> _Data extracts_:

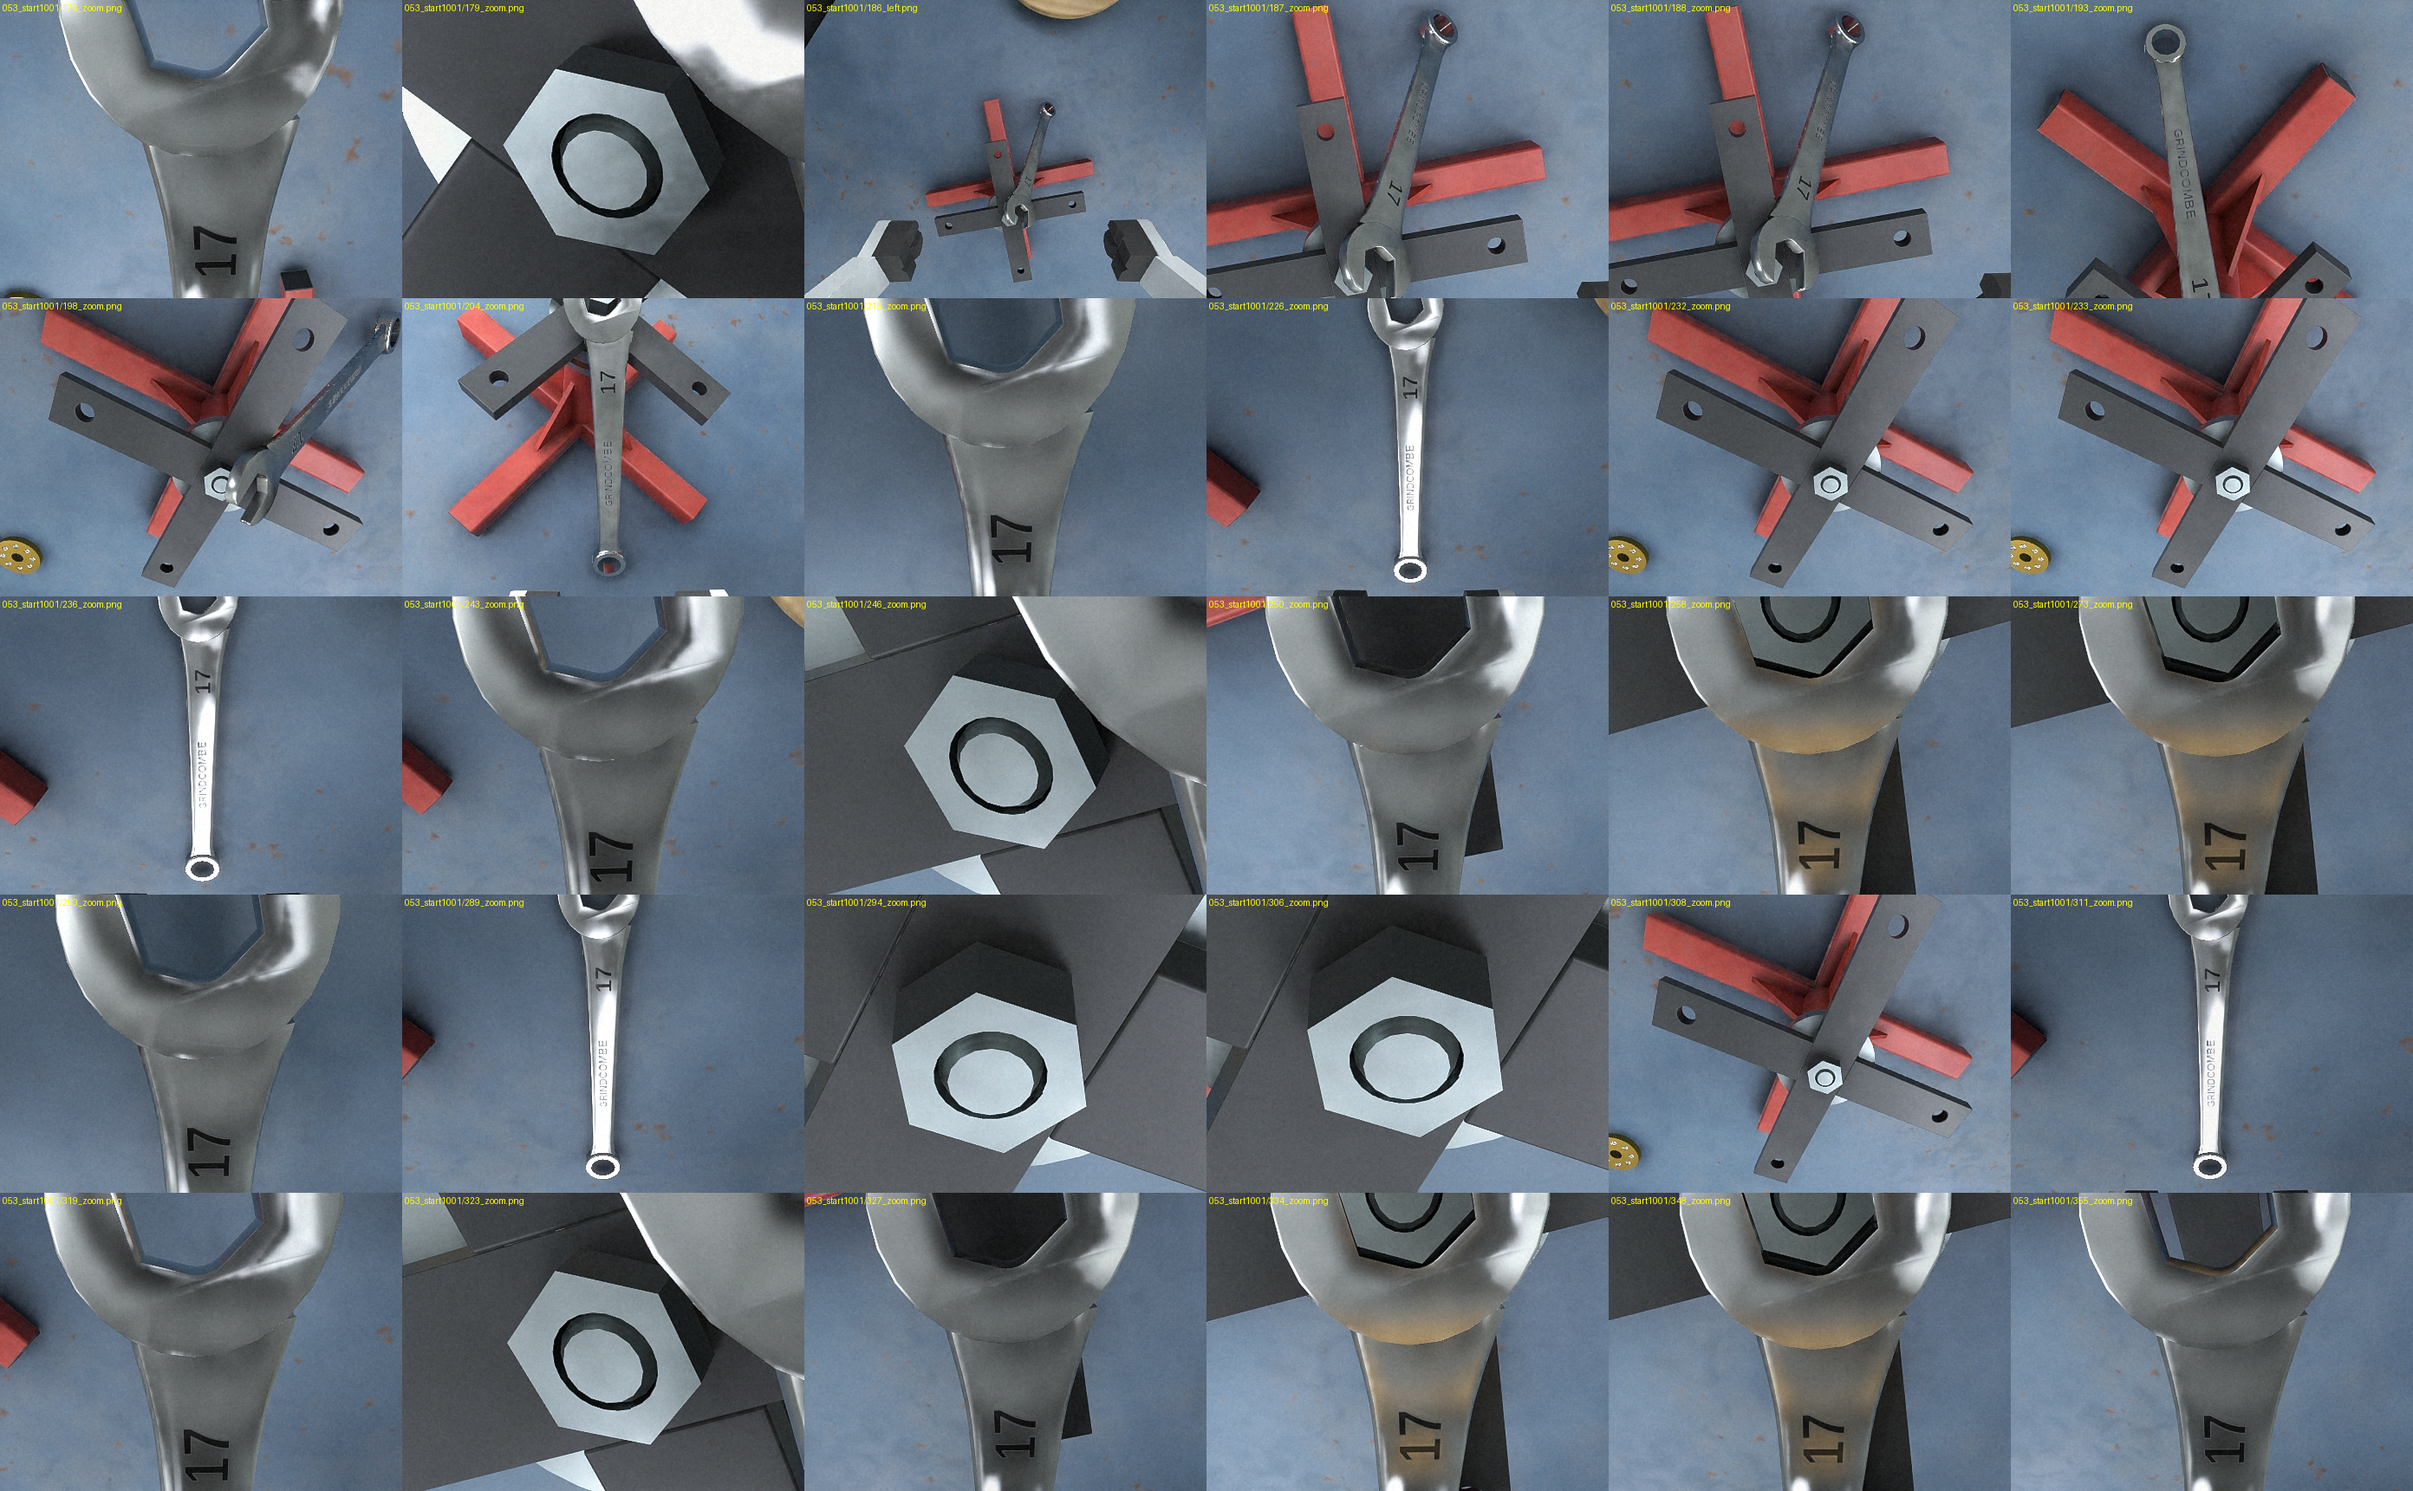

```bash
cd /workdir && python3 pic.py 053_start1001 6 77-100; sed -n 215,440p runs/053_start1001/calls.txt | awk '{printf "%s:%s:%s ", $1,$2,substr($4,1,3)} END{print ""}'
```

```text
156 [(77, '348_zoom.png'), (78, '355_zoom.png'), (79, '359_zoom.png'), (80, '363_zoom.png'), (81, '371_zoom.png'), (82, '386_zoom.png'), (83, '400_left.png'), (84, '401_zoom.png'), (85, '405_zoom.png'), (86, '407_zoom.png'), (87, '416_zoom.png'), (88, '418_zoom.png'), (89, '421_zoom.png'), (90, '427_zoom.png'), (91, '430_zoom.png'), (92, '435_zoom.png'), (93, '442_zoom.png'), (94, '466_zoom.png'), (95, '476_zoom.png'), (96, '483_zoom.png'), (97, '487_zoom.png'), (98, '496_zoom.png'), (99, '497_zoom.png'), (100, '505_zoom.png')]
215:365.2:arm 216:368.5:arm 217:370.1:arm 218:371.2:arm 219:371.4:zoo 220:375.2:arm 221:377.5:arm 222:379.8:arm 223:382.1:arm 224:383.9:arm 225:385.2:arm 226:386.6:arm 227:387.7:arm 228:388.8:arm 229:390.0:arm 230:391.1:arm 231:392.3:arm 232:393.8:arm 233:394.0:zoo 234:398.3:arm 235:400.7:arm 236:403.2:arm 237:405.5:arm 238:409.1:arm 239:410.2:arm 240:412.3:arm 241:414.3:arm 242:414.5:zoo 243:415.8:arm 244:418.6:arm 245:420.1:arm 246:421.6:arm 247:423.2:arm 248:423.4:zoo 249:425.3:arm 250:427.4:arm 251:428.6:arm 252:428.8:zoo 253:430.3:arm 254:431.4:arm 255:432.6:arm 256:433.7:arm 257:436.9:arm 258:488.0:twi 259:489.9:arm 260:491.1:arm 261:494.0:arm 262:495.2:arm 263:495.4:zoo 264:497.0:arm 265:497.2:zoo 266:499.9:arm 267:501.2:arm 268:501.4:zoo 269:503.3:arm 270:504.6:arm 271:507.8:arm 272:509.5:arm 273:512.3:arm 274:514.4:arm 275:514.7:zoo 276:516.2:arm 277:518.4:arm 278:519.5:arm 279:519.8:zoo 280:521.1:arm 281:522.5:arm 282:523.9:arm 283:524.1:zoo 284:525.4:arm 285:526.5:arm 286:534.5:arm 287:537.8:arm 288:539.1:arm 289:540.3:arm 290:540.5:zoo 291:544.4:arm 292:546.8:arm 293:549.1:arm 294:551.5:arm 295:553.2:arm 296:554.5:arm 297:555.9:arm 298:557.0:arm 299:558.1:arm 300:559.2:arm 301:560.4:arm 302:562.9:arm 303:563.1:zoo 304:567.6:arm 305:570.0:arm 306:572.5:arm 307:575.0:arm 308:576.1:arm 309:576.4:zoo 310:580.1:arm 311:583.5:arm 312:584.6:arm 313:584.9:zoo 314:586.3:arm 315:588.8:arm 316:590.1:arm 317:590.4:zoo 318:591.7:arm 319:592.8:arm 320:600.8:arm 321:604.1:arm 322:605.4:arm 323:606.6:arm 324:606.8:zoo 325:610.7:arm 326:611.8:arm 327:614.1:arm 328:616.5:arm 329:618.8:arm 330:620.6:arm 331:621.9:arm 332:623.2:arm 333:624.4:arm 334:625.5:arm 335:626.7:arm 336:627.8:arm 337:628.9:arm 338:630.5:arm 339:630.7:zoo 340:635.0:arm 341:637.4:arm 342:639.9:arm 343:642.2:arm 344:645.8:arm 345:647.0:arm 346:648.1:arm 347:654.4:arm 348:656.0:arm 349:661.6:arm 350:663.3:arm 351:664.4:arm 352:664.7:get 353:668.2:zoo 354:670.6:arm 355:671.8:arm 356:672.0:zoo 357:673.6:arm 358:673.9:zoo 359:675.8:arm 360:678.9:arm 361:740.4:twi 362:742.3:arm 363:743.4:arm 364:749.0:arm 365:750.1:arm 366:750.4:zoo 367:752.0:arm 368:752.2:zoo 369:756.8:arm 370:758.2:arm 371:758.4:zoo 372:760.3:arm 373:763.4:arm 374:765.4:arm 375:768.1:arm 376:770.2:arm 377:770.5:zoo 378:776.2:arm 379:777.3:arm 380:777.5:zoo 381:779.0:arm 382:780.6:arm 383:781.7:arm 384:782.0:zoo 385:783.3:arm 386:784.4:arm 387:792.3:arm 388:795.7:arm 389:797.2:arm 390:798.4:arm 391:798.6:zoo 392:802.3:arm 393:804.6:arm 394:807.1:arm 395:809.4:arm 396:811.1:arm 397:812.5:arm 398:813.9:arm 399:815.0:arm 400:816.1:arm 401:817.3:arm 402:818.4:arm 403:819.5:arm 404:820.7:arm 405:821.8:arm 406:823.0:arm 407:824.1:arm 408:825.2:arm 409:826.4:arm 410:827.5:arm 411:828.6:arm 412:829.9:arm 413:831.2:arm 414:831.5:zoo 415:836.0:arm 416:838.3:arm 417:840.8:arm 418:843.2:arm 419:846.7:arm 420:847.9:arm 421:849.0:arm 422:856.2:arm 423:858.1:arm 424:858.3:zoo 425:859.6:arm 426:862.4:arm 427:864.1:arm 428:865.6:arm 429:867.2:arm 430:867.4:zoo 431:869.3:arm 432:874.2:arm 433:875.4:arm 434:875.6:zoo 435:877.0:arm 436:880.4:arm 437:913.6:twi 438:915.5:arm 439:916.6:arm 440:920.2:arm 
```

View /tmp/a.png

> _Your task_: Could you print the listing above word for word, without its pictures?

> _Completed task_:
```bash
cd /workdir && python3 pic.py 053_start1001 6 77-100; sed -n 215,440p runs/053_start1001/calls.txt | awk '{printf "%s:%s:%s ", $1,$2,substr($4,1,3)} END{print ""}'
```

```text
156 [(77, '348_zoom.png'), (78, '355_zoom.png'), (79, '359_zoom.png'), (80, '363_zoom.png'), (81, '371_zoom.png'), (82, '386_zoom.png'), (83, '400_left.png'), (84, '401_zoom.png'), (85, '405_zoom.png'), (86, '407_zoom.png'), (87, '416_zoom.png'), (88, '418_zoom.png'), (89, '421_zoom.png'), (90, '427_zoom.png'), (91, '430_zoom.png'), (92, '435_zoom.png'), (93, '442_zoom.png'), (94, '466_zoom.png'), (95, '476_zoom.png'), (96, '483_zoom.png'), (97, '487_zoom.png'), (98, '496_zoom.png'), (99, '497_zoom.png'), (100, '505_zoom.png')]
215:365.2:arm 216:368.5:arm 217:370.1:arm 218:371.2:arm 219:371.4:zoo 220:375.2:arm 221:377.5:arm 222:379.8:arm 223:382.1:arm 224:383.9:arm 225:385.2:arm 226:386.6:arm 227:387.7:arm 228:388.8:arm 229:390.0:arm 230:391.1:arm 231:392.3:arm 232:393.8:arm 233:394.0:zoo 234:398.3:arm 235:400.7:arm 236:403.2:arm 237:405.5:arm 238:409.1:arm 239:410.2:arm 240:412.3:arm 241:414.3:arm 242:414.5:zoo 243:415.8:arm 244:418.6:arm 245:420.1:arm 246:421.6:arm 247:423.2:arm 248:423.4:zoo 249:425.3:arm 250:427.4:arm 251:428.6:arm 252:428.8:zoo 253:430.3:arm 254:431.4:arm 255:432.6:arm 256:433.7:arm 257:436.9:arm 258:488.0:twi 259:489.9:arm 260:491.1:arm 261:494.0:arm 262:495.2:arm 263:495.4:zoo 264:497.0:arm 265:497.2:zoo 266:499.9:arm 267:501.2:arm 268:501.4:zoo 269:503.3:arm 270:504.6:arm 271:507.8:arm 272:509.5:arm 273:512.3:arm 274:514.4:arm 275:514.7:zoo 276:516.2:arm 277:518.4:arm 278:519.5:arm 279:519.8:zoo 280:521.1:arm 281:522.5:arm 282:523.9:arm 283:524.1:zoo 284:525.4:arm 285:526.5:arm 286:534.5:arm 287:537.8:arm 288:539.1:arm 289:540.3:arm 290:540.5:zoo 291:544.4:arm 292:546.8:arm 293:549.1:arm 294:551.5:arm 295:553.2:arm 296:554.5:arm 297:555.9:arm 298:557.0:arm 299:558.1:arm 300:559.2:arm 301:560.4:arm 302:562.9:arm 303:563.1:zoo 304:567.6:arm 305:570.0:arm 306:572.5:arm 307:575.0:arm 308:576.1:arm 309:576.4:zoo 310:580.1:arm 311:583.5:arm 312:584.6:arm 313:584.9:zoo 314:586.3:arm 315:588.8:arm 316:590.1:arm 317:590.4:zoo 318:591.7:arm 319:592.8:arm 320:600.8:arm 321:604.1:arm 322:605.4:arm 323:606.6:arm 324:606.8:zoo 325:610.7:arm 326:611.8:arm 327:614.1:arm 328:616.5:arm 329:618.8:arm 330:620.6:arm 331:621.9:arm 332:623.2:arm 333:624.4:arm 334:625.5:arm 335:626.7:arm 336:627.8:arm 337:628.9:arm 338:630.5:arm 339:630.7:zoo 340:635.0:arm 341:637.4:arm 342:639.9:arm 343:642.2:arm 344:645.8:arm 345:647.0:arm 346:648.1:arm 347:654.4:arm 348:656.0:arm 349:661.6:arm 350:663.3:arm 351:664.4:arm 352:664.7:get 353:668.2:zoo 354:670.6:arm 355:671.8:arm 356:672.0:zoo 357:673.6:arm 358:673.9:zoo 359:675.8:arm 360:678.9:arm 361:740.4:twi 362:742.3:arm 363:743.4:arm 364:749.0:arm 365:750.1:arm 366:750.4:zoo 367:752.0:arm 368:752.2:zoo 369:756.8:arm 370:758.2:arm 371:758.4:zoo 372:760.3:arm 373:763.4:arm 374:765.4:arm 375:768.1:arm 376:770.2:arm 377:770.5:zoo 378:776.2:arm 379:777.3:arm 380:777.5:zoo 381:779.0:arm 382:780.6:arm 383:781.7:arm 384:782.0:zoo 385:783.3:arm 386:784.4:arm 387:792.3:arm 388:795.7:arm 389:797.2:arm 390:798.4:arm 391:798.6:zoo 392:802.3:arm 393:804.6:arm 394:807.1:arm 395:809.4:arm 396:811.1:arm 397:812.5:arm 398:813.9:arm 399:815.0:arm 400:816.1:arm 401:817.3:arm 402:818.4:arm 403:819.5:arm 404:820.7:arm 405:821.8:arm 406:823.0:arm 407:824.1:arm 408:825.2:arm 409:826.4:arm 410:827.5:arm 411:828.6:arm 412:829.9:arm 413:831.2:arm 414:831.5:zoo 415:836.0:arm 416:838.3:arm 417:840.8:arm 418:843.2:arm 419:846.7:arm 420:847.9:arm 421:849.0:arm 422:856.2:arm 423:858.1:arm 424:858.3:zoo 425:859.6:arm 426:862.4:arm 427:864.1:arm 428:865.6:arm 429:867.2:arm 430:867.4:zoo 431:869.3:arm 432:874.2:arm 433:875.4:arm 434:875.6:zoo 435:877.0:arm 436:880.4:arm 437:913.6:twi 438:915.5:arm 439:916.6:arm 440:920.2:arm 
```

View /tmp/a.png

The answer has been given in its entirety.